La division générale n’a ignoré aucun élément important dans le relevé d’emploi

[27] [L’appelant] prétend que la division générale a choisi d’ignorer la façon [traduction] « malhonnête » dont le relevé d’emploi produit par X décrivait la raison du renvoi de l’appelant. Il laisse entendre que le fait que X a utilisé le code « M » (congédiement ou suspension) au lieu du code « N » (congé), comme le recommandait le gouvernement du Canada, a porté atteinte à ses intérêtsNote de bas de page 10.

[28] Je ne vois pas la pertinence de cet argument.

[29] Il est vrai que la décision de la division générale ne mentionne pas le relevé d’emploi spécifiquement, mais on ne peut pas s’attendre à ce que la personne qui rend la décision aborde chacun des éléments de preuve dans ses motifs écritsNote de bas de page 11. Quoi qu’il en soit, la division générale avait de bonnes raisons de ne pas examiner les codes utilisés par X. En effet, ce n’était pas vraiment utile pour savoir si l’appelant avait commis une inconduite aux fins de l’assurance-emploi. Peu importe si le prestataire a été suspendu ou placé en congé, le résultat est le même : l’appelant a été renvoyé contre sa volonté et il ne recevait plus son salaire.
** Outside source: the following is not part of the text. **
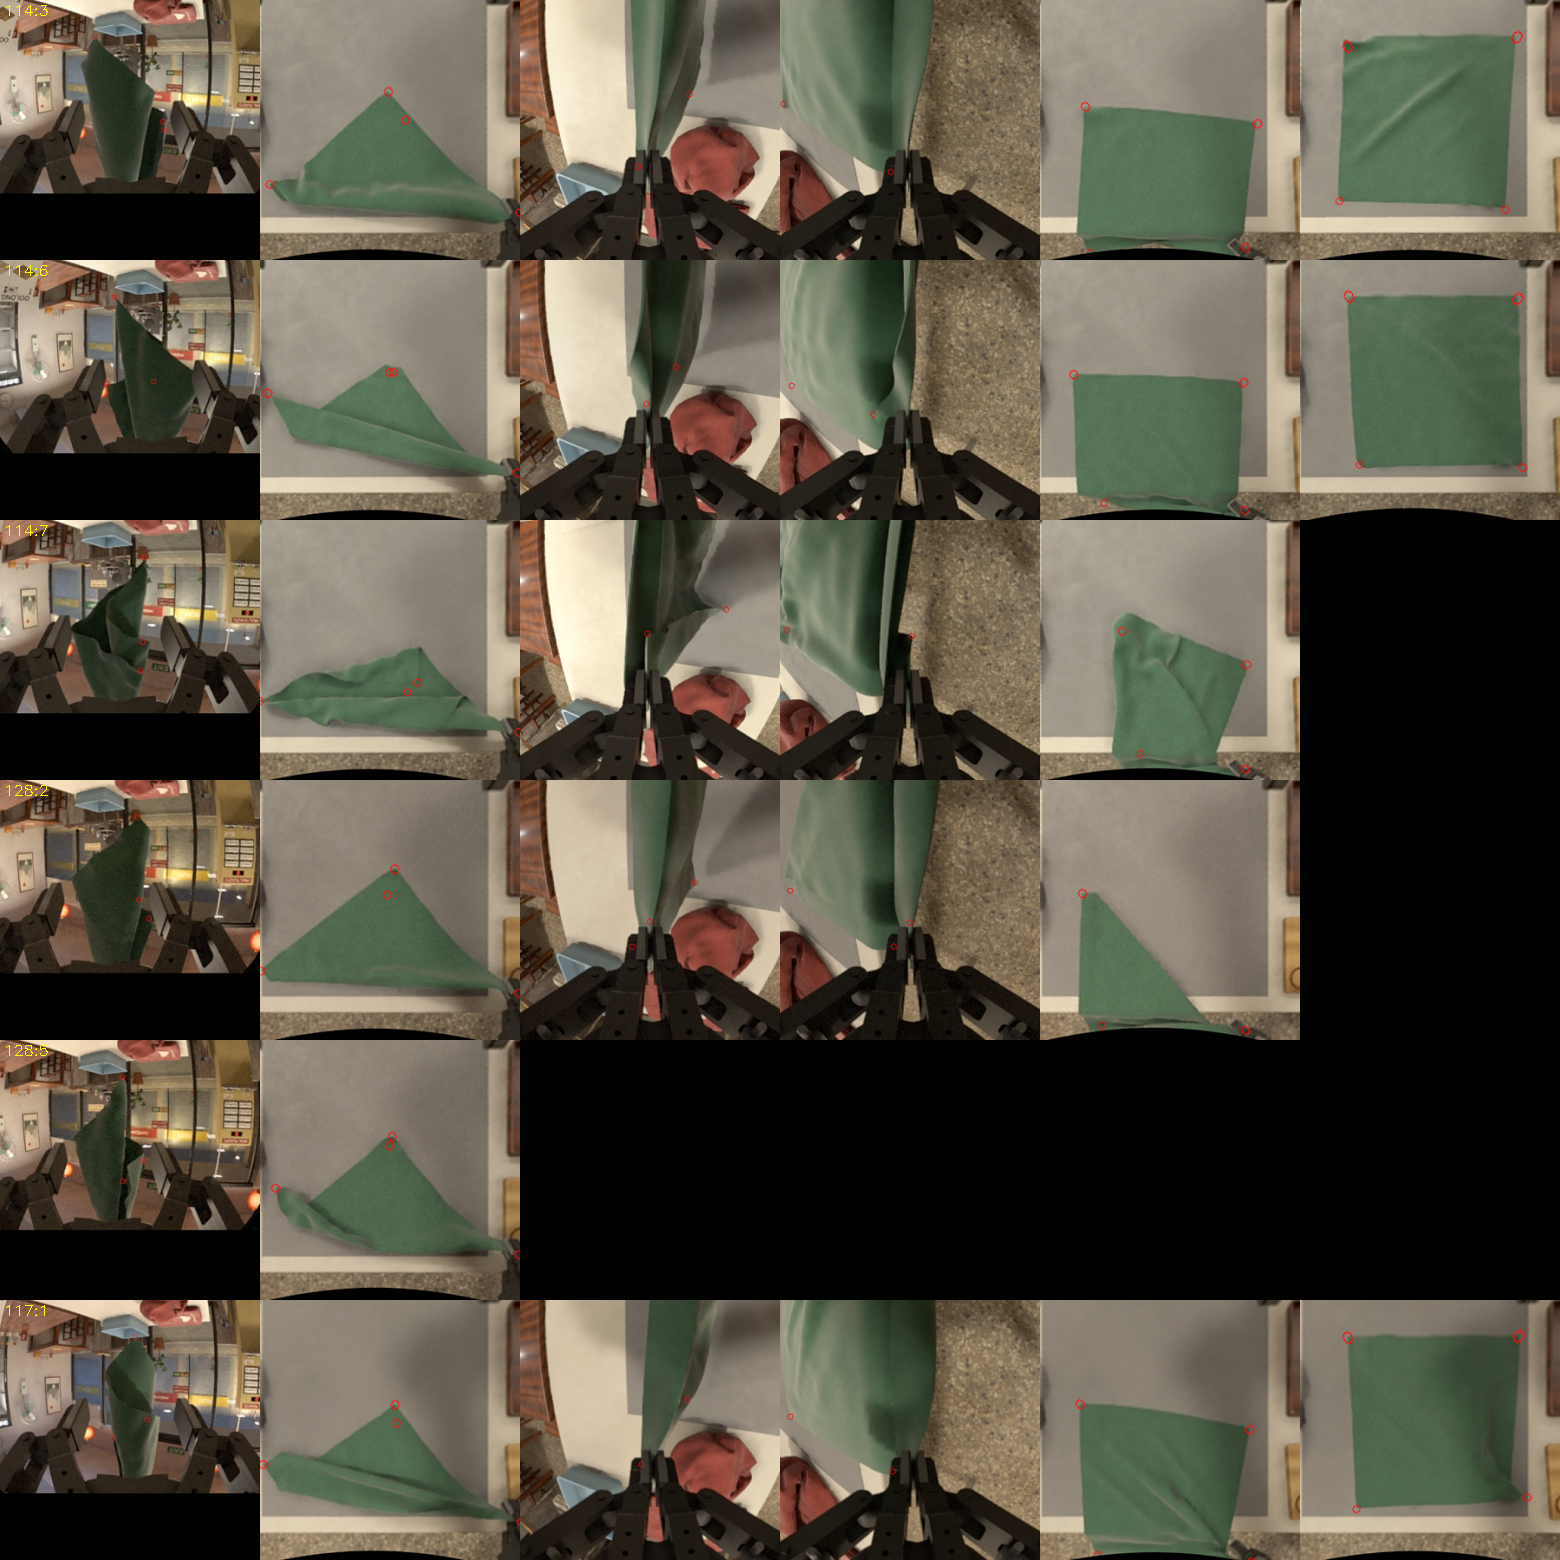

[30] La division générale a malgré tout tiré une conclusion sur les circonstances entourant le départ de l’appelant. Elle les a décrites en ces termes : « L’employeur de l’appelant l’a placé en congé sans solde. Comme c’est l’employeur qui est à l’origine de la cessation d’emploi, elle est considérée comme une suspensionNote de bas de page 12. » Par la suite, elle a établi que la suspension était due à une inconduite.

[31] À titre de juge des faits, la division générale a droit à une certaine latitude dans la façon dont elle choisit d’évaluer la preuve portée à sa connaissanceNote de bas de page 13. Dans la présente affaire, la division générale a examiné les circonstances entourant la suspension [de l’appelant] avant de conclure qu’il avait été renvoyé pour non-respect de la politique de vaccination, et non pour une autre raison. Comme il n’y a aucune erreur de fait importante, je ne vois aucune raison de remettre en question cette conclusionNote de bas de page 14.

Conclusion

[32] Pour les motifs que je viens d’expliquer, je ne suis pas convaincu que le présent appel ait une chance raisonnable de succès. Par conséquent, la permission de faire appel est refusée. Cela met donc un terme à l’appel.